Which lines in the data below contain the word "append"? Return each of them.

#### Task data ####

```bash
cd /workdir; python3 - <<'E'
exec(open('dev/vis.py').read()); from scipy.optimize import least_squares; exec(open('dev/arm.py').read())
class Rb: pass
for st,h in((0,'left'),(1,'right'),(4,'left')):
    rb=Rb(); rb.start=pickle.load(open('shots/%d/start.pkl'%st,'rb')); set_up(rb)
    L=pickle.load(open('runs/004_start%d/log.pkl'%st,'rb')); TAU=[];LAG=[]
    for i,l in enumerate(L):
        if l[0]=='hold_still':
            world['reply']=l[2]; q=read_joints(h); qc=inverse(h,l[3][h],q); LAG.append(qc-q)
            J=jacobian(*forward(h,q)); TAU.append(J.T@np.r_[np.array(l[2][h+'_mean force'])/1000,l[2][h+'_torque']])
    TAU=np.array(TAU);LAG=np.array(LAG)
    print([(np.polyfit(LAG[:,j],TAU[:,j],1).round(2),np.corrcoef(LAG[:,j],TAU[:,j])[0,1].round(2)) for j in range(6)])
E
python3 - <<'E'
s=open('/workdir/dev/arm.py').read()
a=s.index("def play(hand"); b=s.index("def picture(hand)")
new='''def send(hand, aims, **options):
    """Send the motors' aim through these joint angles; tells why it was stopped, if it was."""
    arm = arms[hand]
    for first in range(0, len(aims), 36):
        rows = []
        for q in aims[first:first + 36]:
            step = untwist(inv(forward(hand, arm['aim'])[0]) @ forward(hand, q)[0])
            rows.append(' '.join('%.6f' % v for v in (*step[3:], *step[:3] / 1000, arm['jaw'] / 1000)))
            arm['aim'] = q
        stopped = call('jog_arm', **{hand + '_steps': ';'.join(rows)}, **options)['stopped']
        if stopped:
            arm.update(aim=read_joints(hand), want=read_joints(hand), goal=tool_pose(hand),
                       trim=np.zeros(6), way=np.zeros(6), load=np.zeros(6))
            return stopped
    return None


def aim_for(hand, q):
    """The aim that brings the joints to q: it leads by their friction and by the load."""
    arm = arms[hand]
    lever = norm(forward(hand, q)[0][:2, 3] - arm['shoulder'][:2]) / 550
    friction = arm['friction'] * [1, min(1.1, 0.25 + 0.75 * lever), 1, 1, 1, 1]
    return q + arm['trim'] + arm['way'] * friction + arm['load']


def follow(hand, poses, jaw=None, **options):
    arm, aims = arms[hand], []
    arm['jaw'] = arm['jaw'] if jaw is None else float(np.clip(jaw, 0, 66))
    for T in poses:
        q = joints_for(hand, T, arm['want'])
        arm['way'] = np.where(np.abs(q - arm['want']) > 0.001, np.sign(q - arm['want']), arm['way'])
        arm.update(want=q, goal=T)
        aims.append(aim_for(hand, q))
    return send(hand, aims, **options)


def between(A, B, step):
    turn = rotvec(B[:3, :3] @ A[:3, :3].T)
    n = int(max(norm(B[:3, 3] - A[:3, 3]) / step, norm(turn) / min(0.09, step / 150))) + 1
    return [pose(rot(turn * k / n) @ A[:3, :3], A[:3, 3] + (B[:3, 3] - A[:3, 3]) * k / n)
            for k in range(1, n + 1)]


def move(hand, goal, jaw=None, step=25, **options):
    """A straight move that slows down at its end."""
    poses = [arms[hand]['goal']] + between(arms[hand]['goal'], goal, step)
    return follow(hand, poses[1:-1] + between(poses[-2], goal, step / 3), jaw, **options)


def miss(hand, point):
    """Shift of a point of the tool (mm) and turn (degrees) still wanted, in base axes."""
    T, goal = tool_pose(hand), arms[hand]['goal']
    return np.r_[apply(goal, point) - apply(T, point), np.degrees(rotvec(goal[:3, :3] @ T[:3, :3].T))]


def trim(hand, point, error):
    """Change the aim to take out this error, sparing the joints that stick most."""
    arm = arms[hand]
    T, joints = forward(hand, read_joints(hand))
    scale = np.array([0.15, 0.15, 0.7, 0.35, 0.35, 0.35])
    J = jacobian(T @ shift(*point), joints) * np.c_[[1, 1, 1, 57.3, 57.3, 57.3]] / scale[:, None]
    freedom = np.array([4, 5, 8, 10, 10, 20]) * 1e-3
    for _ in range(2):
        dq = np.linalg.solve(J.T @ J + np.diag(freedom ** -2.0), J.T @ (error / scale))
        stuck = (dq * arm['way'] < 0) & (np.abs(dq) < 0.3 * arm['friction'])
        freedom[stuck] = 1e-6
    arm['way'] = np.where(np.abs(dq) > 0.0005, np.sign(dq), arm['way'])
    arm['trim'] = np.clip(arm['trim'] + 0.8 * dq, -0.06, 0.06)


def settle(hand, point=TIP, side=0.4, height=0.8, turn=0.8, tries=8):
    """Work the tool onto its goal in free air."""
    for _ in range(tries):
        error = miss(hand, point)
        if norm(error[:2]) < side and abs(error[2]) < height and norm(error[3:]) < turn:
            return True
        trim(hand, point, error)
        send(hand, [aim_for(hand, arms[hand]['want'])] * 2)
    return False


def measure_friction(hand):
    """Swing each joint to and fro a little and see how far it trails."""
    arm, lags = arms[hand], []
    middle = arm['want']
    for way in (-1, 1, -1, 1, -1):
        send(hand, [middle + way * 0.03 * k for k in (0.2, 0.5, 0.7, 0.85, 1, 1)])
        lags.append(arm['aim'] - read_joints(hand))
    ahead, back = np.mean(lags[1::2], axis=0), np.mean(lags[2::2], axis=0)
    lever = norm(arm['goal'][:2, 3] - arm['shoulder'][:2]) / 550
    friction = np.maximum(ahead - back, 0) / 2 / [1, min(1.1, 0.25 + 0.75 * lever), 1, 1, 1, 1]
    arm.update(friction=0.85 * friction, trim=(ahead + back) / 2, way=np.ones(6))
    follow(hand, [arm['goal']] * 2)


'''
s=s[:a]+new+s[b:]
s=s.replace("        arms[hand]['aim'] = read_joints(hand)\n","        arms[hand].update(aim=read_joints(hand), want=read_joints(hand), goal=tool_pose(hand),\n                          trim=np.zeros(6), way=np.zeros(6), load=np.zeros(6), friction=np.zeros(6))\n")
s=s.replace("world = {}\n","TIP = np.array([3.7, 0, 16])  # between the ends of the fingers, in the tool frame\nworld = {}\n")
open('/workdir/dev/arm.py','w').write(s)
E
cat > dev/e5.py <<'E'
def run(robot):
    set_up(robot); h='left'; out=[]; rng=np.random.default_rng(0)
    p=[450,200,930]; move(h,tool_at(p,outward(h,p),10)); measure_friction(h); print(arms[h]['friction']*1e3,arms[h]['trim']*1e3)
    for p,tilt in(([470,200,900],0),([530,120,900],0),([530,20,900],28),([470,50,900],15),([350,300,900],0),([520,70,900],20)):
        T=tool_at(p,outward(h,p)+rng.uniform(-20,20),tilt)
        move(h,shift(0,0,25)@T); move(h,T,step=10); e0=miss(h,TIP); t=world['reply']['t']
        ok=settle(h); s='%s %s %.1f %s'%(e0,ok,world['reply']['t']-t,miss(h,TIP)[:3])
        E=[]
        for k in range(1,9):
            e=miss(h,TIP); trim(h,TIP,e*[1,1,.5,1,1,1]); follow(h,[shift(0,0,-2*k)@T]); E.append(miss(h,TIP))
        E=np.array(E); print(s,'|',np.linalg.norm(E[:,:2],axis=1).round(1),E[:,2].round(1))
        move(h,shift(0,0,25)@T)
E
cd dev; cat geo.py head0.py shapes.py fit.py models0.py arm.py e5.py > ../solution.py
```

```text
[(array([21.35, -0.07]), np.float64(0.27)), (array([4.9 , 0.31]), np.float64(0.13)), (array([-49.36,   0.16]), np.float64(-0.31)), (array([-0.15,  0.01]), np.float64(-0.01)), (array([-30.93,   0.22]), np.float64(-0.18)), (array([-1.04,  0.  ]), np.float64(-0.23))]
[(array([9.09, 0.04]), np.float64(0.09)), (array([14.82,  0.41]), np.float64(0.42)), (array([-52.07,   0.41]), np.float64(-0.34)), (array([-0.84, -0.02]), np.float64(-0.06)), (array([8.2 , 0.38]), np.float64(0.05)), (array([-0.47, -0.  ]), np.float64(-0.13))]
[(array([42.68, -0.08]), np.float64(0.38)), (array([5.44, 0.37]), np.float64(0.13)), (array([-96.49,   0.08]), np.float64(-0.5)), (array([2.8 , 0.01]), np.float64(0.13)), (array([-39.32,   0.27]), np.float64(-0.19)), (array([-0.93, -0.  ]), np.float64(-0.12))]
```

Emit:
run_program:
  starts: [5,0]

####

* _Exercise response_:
            world['reply']=l[2]; q=read_joints(h); qc=inverse(h,l[3][h],q); LAG.append(qc-q)
            J=jacobian(*forward(h,q)); TAU.append(J.T@np.r_[np.array(l[2][h+'_mean force'])/1000,l[2][h+'_torque']])
            rows.append(' '.join('%.6f' % v for v in (*step[3:], *step[:3] / 1000, arm['jaw'] / 1000)))
        aims.append(aim_for(hand, q))
        lags.append(arm['aim'] - read_joints(hand))
            e=miss(h,TIP); trim(h,TIP,e*[1,1,.5,1,1,1]); follow(h,[shift(0,0,-2*k)@T]); E.append(miss(h,TIP))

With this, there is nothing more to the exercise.